The first phase of new customs controls for imports from the EU will be implemented on 1 January 2022. Implementation for goods moving from Ireland to Great Britain is complicated by the need to ensure unfettered access for goods from Northern Ireland, and because negotiations on the Northern Ireland Protocol will not be definitively completed by 1 January. Given this uncertainty and complexity, Lord Frost (Minister of State in the Cabinet Office) has announced in a Written Ministerial Statement (HLWS473) that ‘goods moving from the island of Ireland directly to Great Britain will continue to do so on the basis of the arrangements that apply currently, until further notice; and will not, for now, be affected by the changes being introduced on 1 January for all other inbound goods.’  This change will be legislated for before 1 January 2022, and the Border Operating Model has been updated accordingly. It means that importers of non-controlled goods from Ireland to Great Britain, or from Northern Ireland to Great Britain via Ireland, can continue to delay making their customs declarations for up to 175 days if they make an entry in declarant's records at the time of import.  

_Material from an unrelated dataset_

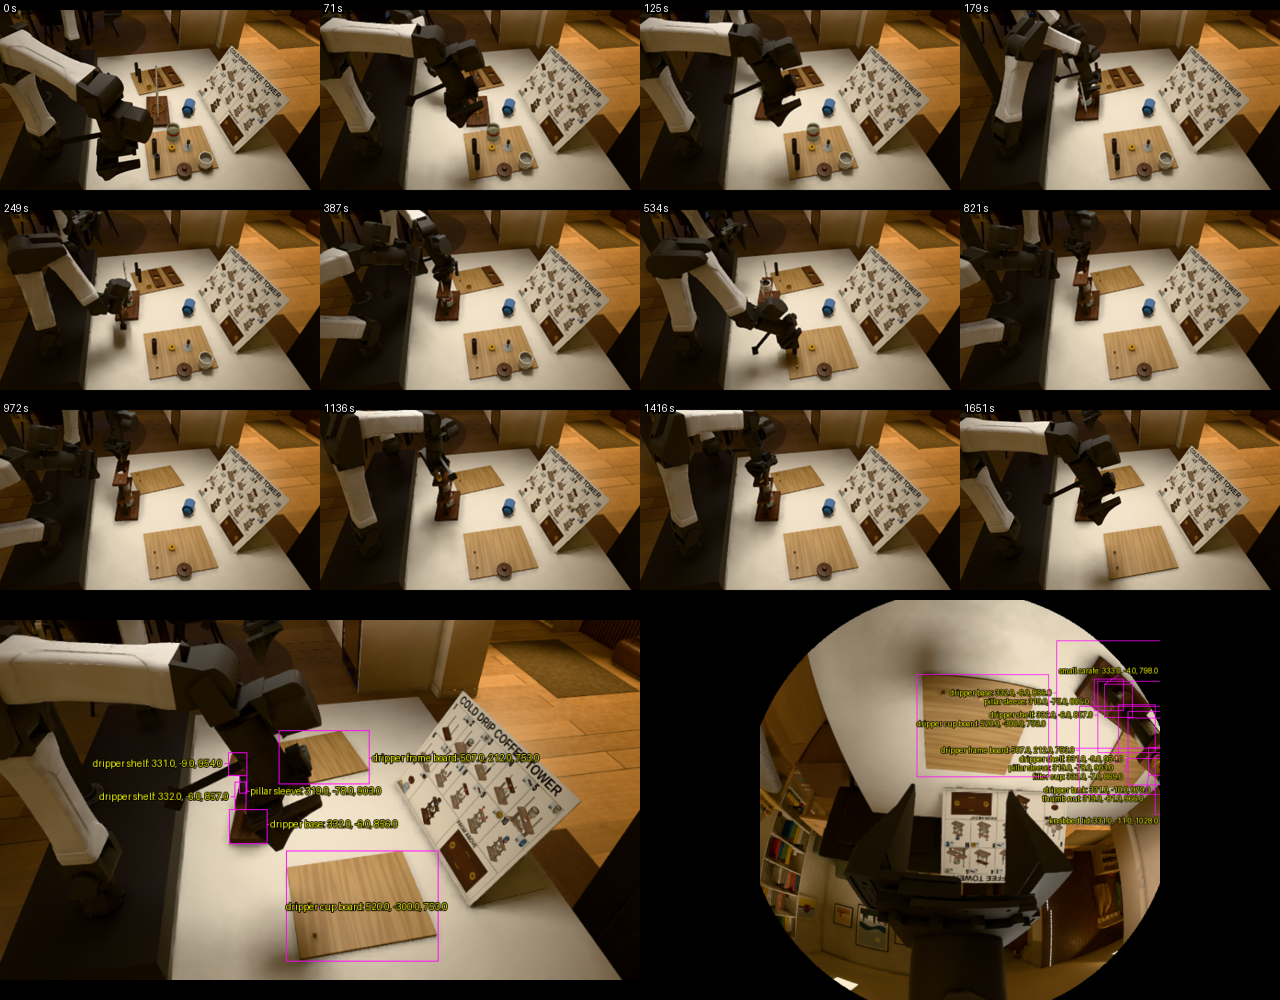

New statutory instruments relating to Plastic Packaging Tax

From 1 April 2022, Plastic Packaging Tax (PPT) will encourage the use of recycled plastic instead of new plastic material within plastic packaging. To ensure the tax is properly targeted, SI 2021/1417 specifies that ‘packaging components’ will not include plastic cases used by customers for keeping tools, first aid kits, glasses, etc.; nor packaging that is integral to a product (e.g. printer cartridges, inhalers, and tea bags); nor re-usable sales display shelves and poster display stands. PPT will, however, be levied on products that are single-use and become packaging only when the customer uses them (for example, rolls of bin bags, carrier bags, or disposable plates). The SI therefore highlights some of the decisions that businesses will need to consider in relation to PPT, and gives legislative effect to guidance published by HMRC in November. SI 2021/1409 is an Appointed Day Order for PPT. It confirms that the tax will come into effect on 1 April 2022 and allows further regulations developing the rules set out in Finance Act 2021 to be made by statutory instrument.